Published by admin on 27 Jul 2008
In your own neighborhood, treasures
It was a long day yesterday. I have been feeling awful, a string of ‘woman’s troubles’ coupled with various side effects from quitting smoking, the most annoying being my ability to pack on some pounds, have me mood swinging and nay saying and grumping around town like some kind of Oscar without her trash can. The extra weight is making me feel worse than I expected, and I’m pretty sure if the scale keeps pegging up in the direction it’s going, I’m going to feel more than a little crazy. I don’t know if smoking was an anti-depressant for me, but the anecdotal evidence seems to be pointing with two gigantic pointer fingers and popped out eyes in that general direction.
The course of the day is a little fuzzy. Weekends and weekdays all run together for me these days, I’m not working and I’ve been traveling and they only way I know I’m on a weekend is when I walk into a restaurant during daylight hours and there are actual people in there. People who look like they have jobs. Yesterday was apparently a weekend. Until at 3 o’clock when suddenly we were alone in Dusty’s and I wondered if it was a weekday. I ordered another glass of wine and forgot to figure it out for a while.
I spent most of the rest of the day in bed with Mr. F. That sounds like too much information when I write it, and I guess it is, but when you no longer smoke, and you have wine in the fridge it seems to leave many, many hours of free time.
I woke up around 8pm, disoriented, but well taken care of, still though, feeling like I had wasted another day. That the world on my shoulders was never going to feel lighter. That GODDAMNIT I NEEDED A CIGARETTE. Or a cocktail. Preferably a cigarette flavored cocktail. Mr. F looked out his 11th floor window and told me to hold on he had an idea.
I put the clothes on that I had been wearing since clothes were invented and we crumbled into the elevator.
“We’ll walk a block and you’ll be surrounded by the best mariachi band you’ve ever encountered.”
I thought some negative thoughts about big hats, trumpets and stupid pants, but I let him lead the way. Mariachi is something you’ve probably heard at a Mexican restaurant with your parents on your 17th birthday. If you aren’t from Mexico, I’m guessing it isn’t in your playlist. It certainly isn’t in mine.

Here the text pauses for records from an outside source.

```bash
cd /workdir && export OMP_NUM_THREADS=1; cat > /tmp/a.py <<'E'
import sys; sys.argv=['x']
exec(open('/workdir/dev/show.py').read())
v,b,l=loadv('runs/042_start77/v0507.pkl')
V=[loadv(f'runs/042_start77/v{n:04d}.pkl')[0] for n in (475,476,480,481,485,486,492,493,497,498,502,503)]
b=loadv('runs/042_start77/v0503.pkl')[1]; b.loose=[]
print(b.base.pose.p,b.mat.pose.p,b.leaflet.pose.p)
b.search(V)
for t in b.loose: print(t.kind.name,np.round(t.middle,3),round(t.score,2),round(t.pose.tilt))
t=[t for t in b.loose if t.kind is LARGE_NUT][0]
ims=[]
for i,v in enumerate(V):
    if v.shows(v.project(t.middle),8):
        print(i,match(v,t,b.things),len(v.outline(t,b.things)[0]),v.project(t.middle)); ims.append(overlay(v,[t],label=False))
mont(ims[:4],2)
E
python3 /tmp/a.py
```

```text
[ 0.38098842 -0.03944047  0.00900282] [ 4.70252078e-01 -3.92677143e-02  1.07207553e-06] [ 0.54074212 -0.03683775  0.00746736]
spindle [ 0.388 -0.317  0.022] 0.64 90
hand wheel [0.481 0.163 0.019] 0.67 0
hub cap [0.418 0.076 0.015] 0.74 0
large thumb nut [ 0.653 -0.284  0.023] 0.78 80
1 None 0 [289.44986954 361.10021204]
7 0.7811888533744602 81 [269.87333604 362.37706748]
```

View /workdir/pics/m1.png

We walked into La Fonda. In my home town, Camp Verde, Arizona, we had a restaurant called La Fonda. This place looked nothing like it. This La Fonda looked like a banquet hall. It had rows and rows of tables lined up in spokes telescoping from a relatively small stage. And there was a balcony where we were seated immediately. I hoped this wasn’t going to be the disaster that sent me back to my Camel Lights. Mr. F assured me I was going to love it. I was still very skeptical.
They finally filed onto the stage at around 9:45. Three guitars, two trumpets, four violins and some sort of bass. Not a big stupid hat to be seen (except on the young flamenco dancer who performed for just two songs). A strong clear voice, accompanied by the swell of well trained strings, followed in by a crescendo of trumpets and the steady rhythm of guitars and I was totally fucking sold. This band, this band who was giving us a free concert a block away from where I lived, was in-fucking-credible. Each of the band members would file to the mike and sing a song, the hole in their formation filled in with the ease of a marching band. When the only female mariachi player I’ve ever seen took the mike, I squeezed Mr. F’s hand. She gave what is quite possibly the best live vocal performance, of any genre, I’ve ever seen.
That is until the leader of the band said a few words in Spanish about a member of the audience having a birthday, and how she wanted to sing a song with the band. I worried a little as the band led her in with some chords and she confidently took the mike, but the voice of this middle-aged woman with painted on eye-brows and plunging cleavage ripped through the crowd and she held us in the palm of her hand. I don’t know what she was singing about in particular, but I know it was about love, and maybe a little loss, and she, this random woman from the audience, belonged up there.
I studied each of the band members as they took their turn singing. The handsome young protege and the devilishly mustachioed trumpters, the goofy guitarists hamming it up in the back, the string section with the band leader and his three counterparts, and the lovely woman who seemed to be an outsider but when she sang looked like she had been doing it all her life. There were so many stories I wanted to hear from this little band, but since I didn’t get to talk to a single one of them, I filled them in in my head.
Their name is Mariachi Monumental de America, and if you have a free Saturday night in Los Angeles, you would be a fool to miss them.